Jobs Increase by 136,000; Unemployment Rate Holds at 9.7%; BLS Refused To Address My Question On Seasonality; Part-Time Work up by 738,000 in 2 Months
by ilene - April 2nd, 2010 2:06 pm
Jobs Increase by 136,000; Unemployment Rate Holds at 9.7%; BLS Refused To Address My Question On Seasonality; Part-Time Work up by 738,000 in 2 Months
Courtesy of Mish
This morning the BLS reported an increase of 136,000 jobs. Headline unemployment was unchanged at 9.7%. Before diving into the numbers let’s look at a couple questions from a live Q&A session. The BLS took questions in advance.
Seasonality Question Unanswered
I asked the BLS a question regarding increasing amplitude in seasonal adjustments twice, once early in the day yesterday and once again today right at the beginning of the session. The BLS did not answer it.
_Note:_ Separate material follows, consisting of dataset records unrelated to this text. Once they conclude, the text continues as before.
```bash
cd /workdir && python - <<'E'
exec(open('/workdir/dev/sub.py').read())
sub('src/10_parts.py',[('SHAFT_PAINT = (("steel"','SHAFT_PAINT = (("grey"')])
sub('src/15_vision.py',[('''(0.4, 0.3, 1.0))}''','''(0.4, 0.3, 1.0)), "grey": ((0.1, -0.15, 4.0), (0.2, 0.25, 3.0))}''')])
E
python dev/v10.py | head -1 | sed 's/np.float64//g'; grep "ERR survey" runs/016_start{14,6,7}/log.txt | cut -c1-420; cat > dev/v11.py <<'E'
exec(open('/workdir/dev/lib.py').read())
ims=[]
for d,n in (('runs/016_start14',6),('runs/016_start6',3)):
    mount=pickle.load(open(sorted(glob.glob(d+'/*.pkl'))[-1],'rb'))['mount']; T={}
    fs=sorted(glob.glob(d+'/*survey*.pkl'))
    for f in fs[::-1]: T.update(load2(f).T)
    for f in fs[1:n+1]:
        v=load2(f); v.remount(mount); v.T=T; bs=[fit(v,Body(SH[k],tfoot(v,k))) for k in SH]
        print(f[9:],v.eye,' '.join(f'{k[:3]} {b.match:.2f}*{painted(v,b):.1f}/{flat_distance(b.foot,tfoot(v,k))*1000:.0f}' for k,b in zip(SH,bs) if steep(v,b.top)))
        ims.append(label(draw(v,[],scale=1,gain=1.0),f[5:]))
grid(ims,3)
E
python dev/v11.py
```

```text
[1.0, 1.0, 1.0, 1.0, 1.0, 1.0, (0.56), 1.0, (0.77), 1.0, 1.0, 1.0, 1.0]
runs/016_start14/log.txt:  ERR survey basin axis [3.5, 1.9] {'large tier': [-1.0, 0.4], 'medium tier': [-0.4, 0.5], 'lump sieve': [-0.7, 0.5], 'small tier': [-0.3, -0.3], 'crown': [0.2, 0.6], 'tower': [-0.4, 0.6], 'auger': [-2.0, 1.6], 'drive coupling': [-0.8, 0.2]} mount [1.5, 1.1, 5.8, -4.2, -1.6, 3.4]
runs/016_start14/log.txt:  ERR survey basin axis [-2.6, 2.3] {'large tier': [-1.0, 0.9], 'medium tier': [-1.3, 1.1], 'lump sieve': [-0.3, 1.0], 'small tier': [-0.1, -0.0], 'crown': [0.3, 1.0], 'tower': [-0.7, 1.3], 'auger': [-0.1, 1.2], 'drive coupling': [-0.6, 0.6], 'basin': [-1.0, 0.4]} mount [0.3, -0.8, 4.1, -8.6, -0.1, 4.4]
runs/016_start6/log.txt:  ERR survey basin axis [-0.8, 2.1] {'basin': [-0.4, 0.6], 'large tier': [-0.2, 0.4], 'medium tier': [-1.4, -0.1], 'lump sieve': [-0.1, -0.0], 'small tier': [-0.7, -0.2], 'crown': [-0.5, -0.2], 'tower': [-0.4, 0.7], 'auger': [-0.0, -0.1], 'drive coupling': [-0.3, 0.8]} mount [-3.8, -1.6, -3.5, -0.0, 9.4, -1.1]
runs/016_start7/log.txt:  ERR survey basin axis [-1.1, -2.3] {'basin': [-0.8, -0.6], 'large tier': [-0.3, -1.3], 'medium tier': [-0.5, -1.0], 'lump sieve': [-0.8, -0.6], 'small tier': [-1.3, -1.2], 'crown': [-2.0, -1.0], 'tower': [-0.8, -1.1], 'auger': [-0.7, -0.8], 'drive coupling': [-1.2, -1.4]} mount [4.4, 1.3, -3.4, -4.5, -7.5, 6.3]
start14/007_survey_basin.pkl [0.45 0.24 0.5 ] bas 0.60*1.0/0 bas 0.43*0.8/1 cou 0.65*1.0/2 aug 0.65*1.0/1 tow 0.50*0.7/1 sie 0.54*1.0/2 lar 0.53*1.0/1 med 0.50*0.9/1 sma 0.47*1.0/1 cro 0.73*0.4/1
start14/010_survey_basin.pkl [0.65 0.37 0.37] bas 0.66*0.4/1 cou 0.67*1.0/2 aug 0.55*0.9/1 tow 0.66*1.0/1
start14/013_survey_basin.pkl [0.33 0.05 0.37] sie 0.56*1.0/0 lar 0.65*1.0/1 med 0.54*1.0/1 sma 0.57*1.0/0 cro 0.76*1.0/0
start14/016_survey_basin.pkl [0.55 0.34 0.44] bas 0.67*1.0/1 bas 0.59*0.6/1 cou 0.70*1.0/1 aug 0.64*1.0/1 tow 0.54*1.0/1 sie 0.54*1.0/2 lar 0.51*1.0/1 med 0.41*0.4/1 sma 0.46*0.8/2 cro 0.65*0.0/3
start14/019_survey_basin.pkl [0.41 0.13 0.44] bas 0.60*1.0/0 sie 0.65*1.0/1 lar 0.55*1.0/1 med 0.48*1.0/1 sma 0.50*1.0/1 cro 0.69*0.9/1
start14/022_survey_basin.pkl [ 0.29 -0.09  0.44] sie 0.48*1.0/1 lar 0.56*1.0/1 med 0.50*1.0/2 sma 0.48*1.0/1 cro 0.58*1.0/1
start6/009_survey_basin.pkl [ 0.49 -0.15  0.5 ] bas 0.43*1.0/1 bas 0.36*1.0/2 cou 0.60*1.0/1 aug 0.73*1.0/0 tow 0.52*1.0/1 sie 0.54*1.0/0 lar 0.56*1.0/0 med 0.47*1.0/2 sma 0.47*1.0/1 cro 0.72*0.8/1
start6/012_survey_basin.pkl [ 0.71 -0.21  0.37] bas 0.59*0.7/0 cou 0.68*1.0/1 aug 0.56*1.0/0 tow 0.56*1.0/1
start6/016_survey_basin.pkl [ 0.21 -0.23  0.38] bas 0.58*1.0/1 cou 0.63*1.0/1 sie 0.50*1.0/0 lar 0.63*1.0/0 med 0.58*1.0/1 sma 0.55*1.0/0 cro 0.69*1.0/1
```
The exact question I submitted is in the addendum to BLS Live Question and Answer Session on Friday, April 2nd
The BLS had plenty of time to answer or at least email me. They did neither.
From the live-chat with the BLS here are a few questions they did answer.
From Madeline: Is there an estimate for how many census workers will be hired for the current census and when those hires will occur? Are these employees full, or part-time? How does the BLS treat these employees? Are they counted as "regular" employees?
Laura Kelter (BLS-CES):
Madeline, thanks for your questions. Current information on the census intermittent worker impact on CES estimates can be found at Census 2010 temporary and intermittent workers and Federal government employment. To be considered employed in the CES survey, workers need to receive pay for any time during their pay period including the 12th of the month. Workers getting paid for just one hour would be considered employed. The CES survey cannot distinguish between full- and part-time workers.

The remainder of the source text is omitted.